What Transferable Skills do Employers Look for?
Today’s employers need flexibility to take skills from one role and apply them to another. Here is how you can maximize your marketability through transferable skills. Jobs today and in the future aren’t about what you already know. Increasingly, they are about what you are willing to learn, adapt and apply for tomorrow’s needs. Roles in sales, business and financial operations and office administration all need transferable skills like writing, managing, strategy and information technology that will still be applicable despite changing job titles.
Here are the transferable skills that are most in demand.
Learnability over the long term Of all transferable skills, learnability is the foundation. Learnability is the desire and ability to continually learn and grow throughout careers. To keep your learnability skill sharp, take the time to find unfamiliar topics and dig beneath the surface.
Situational leadership Every leader is different, and every situation is different.

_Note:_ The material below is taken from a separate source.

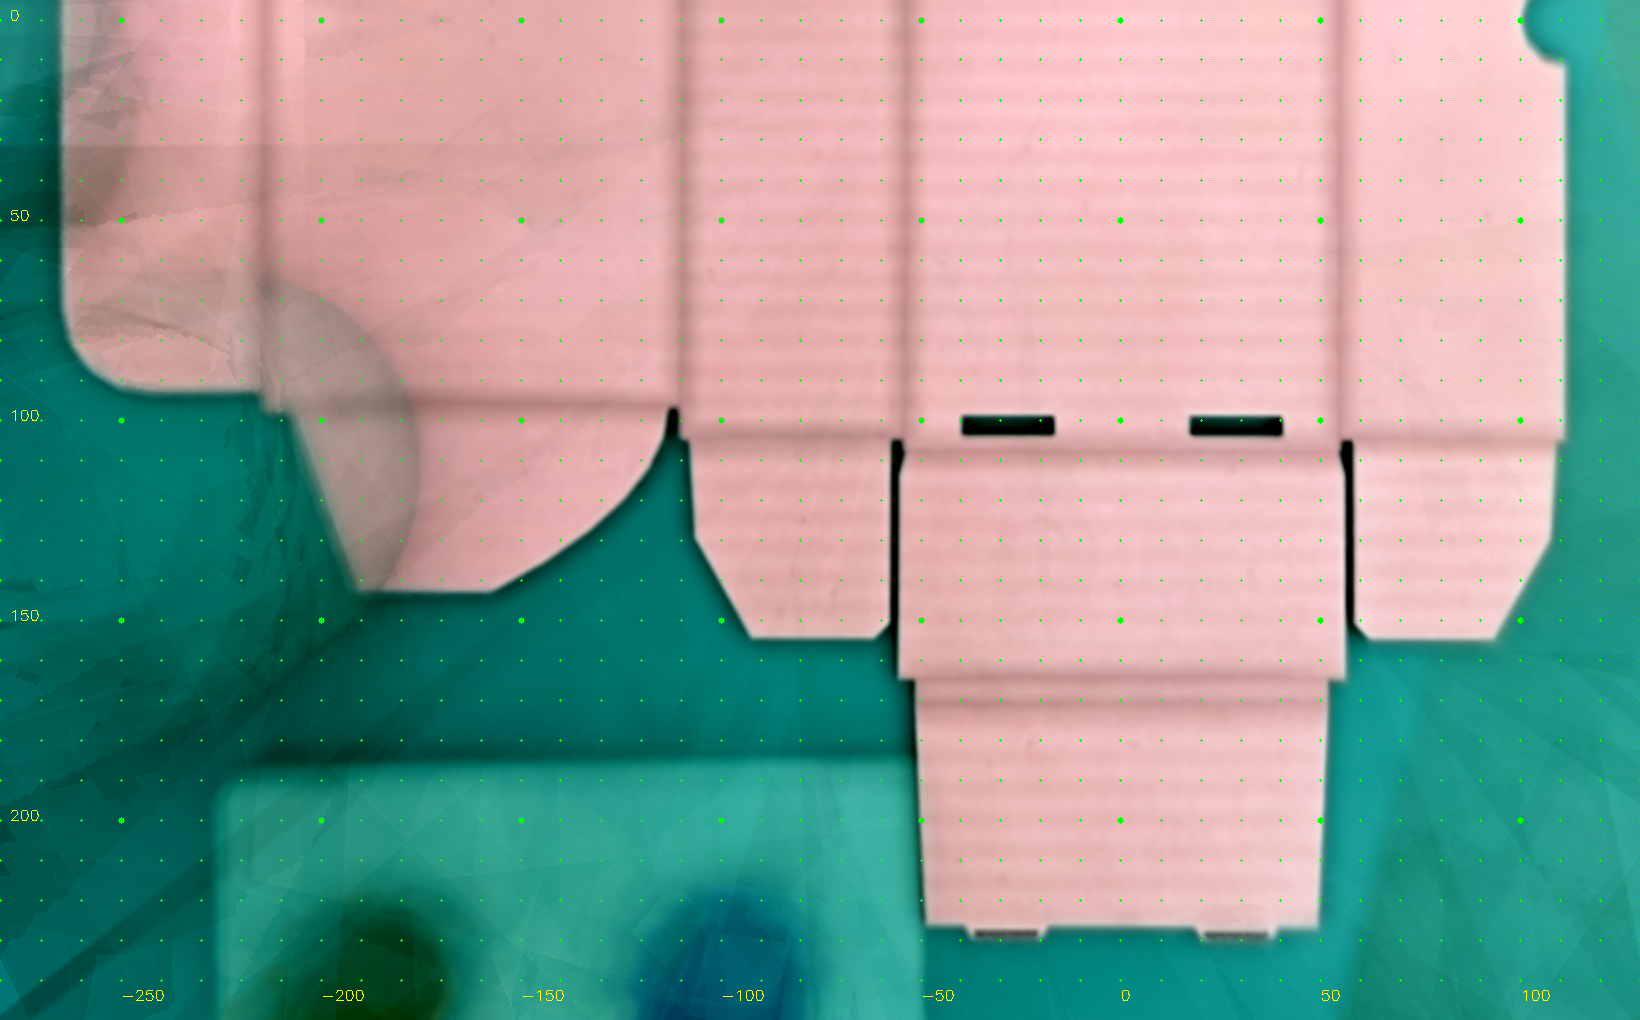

But the leader that can adapt to each situation with different approaches has valuable transferable skills. According to Situational Leadership Theory, quality leaders know how to read different needs and provide the right style based on the experience level, difficulty of task and novelty of the situation. Those who can provide this type of flexible leadership can transfer across new environments and be in high demand.
Thriving with teamwork While automation is augmenting work, humans and teams will continue to need to work together. On a team, there are people who will do what they commit to, while others will not deliver. The team has to manage these situations, so that they do not impact the grades of team members. Being a team player, and possessing interpersonal skills, are critical workplace skills in a variety of situations.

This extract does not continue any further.